Horrible Bosses

Abrasive, recession-era comedy works on its own terms

Horrible Bosses

4 Stars

Employees’ hatred for their bosses is so commonplace – and the wage gap between companies’ top earners and the cubicle drones who labor under them is so vast – that the thought of killing your boss is as American as working on holidays and schlepping to the office with the flu. If you question whether contemplating your boss’ untimely demise is the most accepted form of fantasy sadism in the country, look no further than the popular hand-drawn Internet game Whack Your Boss, in which players discover 20 ways to brutally murder their bosses using traditional office equipment.
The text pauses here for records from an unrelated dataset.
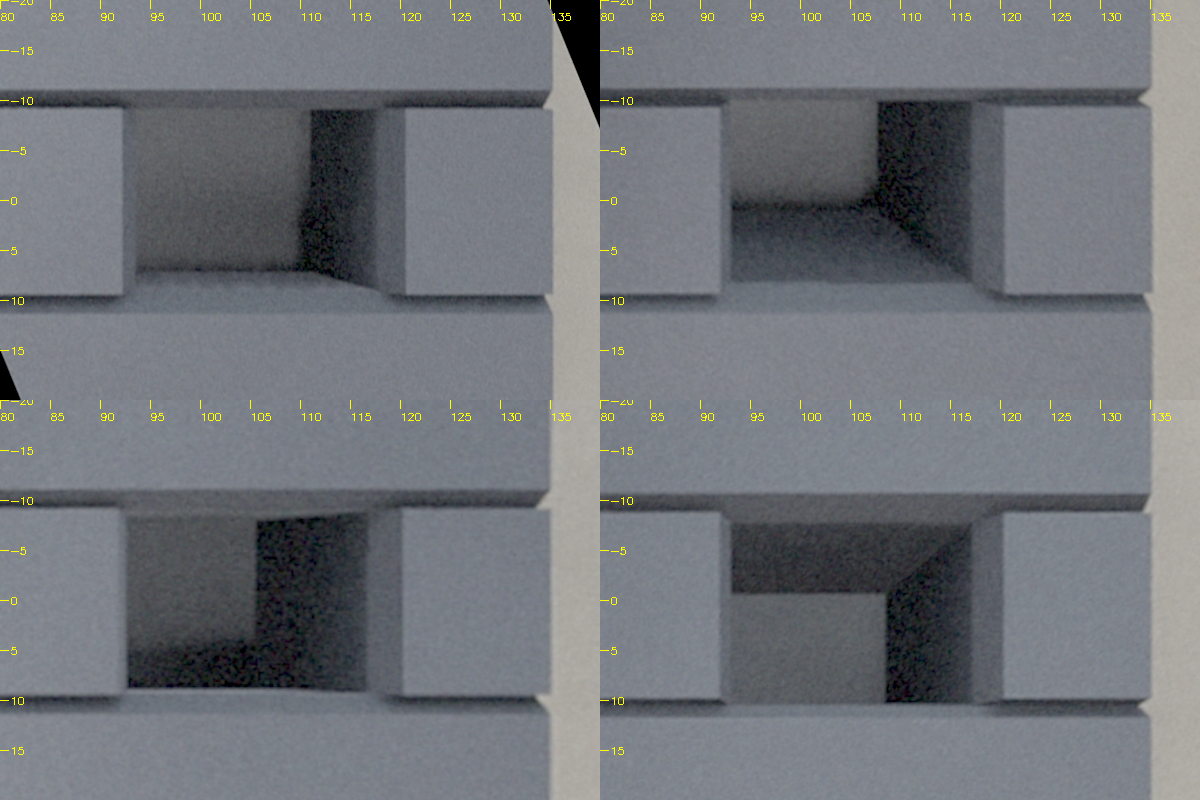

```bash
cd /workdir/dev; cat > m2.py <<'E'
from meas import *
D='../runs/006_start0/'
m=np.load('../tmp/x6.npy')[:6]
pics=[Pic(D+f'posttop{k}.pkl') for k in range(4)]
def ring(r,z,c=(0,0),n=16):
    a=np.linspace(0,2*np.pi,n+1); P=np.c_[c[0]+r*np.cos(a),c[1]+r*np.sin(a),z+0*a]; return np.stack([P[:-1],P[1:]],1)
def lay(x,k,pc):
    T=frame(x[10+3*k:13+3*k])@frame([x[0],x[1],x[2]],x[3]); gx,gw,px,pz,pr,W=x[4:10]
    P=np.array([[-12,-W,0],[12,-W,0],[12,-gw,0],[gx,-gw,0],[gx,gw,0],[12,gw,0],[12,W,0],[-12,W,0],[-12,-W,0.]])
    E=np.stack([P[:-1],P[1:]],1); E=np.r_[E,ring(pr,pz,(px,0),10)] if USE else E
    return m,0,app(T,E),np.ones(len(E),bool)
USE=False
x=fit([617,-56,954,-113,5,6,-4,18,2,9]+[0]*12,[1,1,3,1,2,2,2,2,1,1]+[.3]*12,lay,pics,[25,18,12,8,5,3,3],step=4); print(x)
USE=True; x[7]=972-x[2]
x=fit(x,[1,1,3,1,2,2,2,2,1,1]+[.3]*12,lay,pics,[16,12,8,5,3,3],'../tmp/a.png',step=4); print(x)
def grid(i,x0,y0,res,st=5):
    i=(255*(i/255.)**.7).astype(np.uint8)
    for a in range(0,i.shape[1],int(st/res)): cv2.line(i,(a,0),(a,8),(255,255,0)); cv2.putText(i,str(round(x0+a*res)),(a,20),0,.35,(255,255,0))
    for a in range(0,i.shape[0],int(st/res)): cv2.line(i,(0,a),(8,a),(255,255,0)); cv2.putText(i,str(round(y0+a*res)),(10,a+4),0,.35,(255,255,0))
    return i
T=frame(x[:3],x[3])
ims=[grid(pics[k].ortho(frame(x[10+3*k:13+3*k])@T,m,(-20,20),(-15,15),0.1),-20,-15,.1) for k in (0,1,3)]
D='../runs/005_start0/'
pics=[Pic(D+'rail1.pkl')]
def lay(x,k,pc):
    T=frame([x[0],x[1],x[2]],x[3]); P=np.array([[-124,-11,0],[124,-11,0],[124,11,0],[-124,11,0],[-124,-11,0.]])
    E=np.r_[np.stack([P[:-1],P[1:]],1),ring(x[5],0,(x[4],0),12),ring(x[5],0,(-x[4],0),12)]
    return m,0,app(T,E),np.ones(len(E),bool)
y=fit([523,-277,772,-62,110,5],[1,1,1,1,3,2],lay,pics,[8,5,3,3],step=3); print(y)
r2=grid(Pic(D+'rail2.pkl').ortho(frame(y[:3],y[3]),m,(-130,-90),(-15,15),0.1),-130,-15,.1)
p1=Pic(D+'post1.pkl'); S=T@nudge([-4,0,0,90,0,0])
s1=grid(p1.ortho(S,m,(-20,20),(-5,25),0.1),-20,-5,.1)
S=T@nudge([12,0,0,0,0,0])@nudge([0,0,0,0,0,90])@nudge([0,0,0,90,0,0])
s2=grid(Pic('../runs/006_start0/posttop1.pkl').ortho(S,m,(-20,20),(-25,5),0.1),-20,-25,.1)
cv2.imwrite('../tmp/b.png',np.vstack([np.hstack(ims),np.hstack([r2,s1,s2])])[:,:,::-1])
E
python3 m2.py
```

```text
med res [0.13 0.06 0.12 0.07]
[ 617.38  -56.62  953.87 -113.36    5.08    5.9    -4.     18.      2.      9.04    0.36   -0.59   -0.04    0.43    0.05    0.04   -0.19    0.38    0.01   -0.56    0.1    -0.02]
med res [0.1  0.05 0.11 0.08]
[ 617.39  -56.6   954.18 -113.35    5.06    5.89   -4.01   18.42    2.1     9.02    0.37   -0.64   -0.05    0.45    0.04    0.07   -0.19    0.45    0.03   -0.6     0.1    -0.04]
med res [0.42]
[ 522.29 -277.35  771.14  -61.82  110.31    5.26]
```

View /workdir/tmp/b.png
The mainstreaming of hypothetical boss homicide reaches its apotheosis this weekend with the release of the black comedy Horrible Bosses, in which three emotionally battered buddies (Jason Bateman’s corporate paper shuffler, Charlie Day’s sexually molested dental assistant and Jason Sudeikis’ caring soul of a corrupt chemical company) attempt an elaborate scheme to send their tyrannical supervisors six feet under. The bosses, meanwhile, provide the movie’s glistening star power: Kevin Spacey reprises his conniving, pinstriped sociopath from Swimming With Sharks; Jennifer Aniston has a blast brandishing dental tools and delivering lines about “fingering” herself to episodes of Gossip Girl; an unrecognizable Colin Farrell turns his newly dead father’s formally virginal business into an emporium for hookers and Scarface-like cocaine binges.

Heavy on action, light on character depth and utterly over-the-top, Horrible Bosses is best approached by removing the veneer of plausibility and, to paraphrase the title of a far lesser Jennifer Aniston picture, just going with it. Within that context, the chemistry between the three leads becomes infectious and irrepressible. The screenplay by Michael Markowitz, John Francis Daley (Sam Weir on Freaks and Geeks all grown up) and Jonathan Goldstein was likely given over to improv somewhat, but it’s also circuitously clever, connecting its labyrinthine asides so they make sense within the film’s screwy logic. Like Pineapple Express, it’s a movie infatuated with its own movieness, delivering its ludicrous plot twists with self-conscious nudges. Needless to say, the film shows a marked improvement over director Seth Gordon’s only previous feature, the insipid Four Christmases.

Eschewing Apatovian sentiment and a refreshingly absent insidious moral center, Horrible Bosses has a lot in common with the abrasive Glenn Ficarra-John Requa projects Bad Santa and Bad News Bears. Beneath the nihilistic mirth, though, is a film that could only emerge from the anxieties of the Great Recession. Yes, the thought of killing one’s hellacious boss is a timeless revenge fantasy – the aforementioned Swimming With Sharks was released during the robust Clinton era. But only in an environment of double-digit unemployment would three guys resort to a murder plot because if they were to simply quit their jobs, they would be unlikely to find another.

In one early scene, Bateman, Day and Sudeikis are having an after-work huddle in a bar when a hotshot former schoolmate, who lost his job at Lehman Brothers after it went under, approaches their table begging for pocket money in exchange for hand jobs. The scene is played for laughs, but it’s devastatingly sad, suggesting enough of a socialist heartbeat to feed the rest of this hilarious, if politically benign, comedy.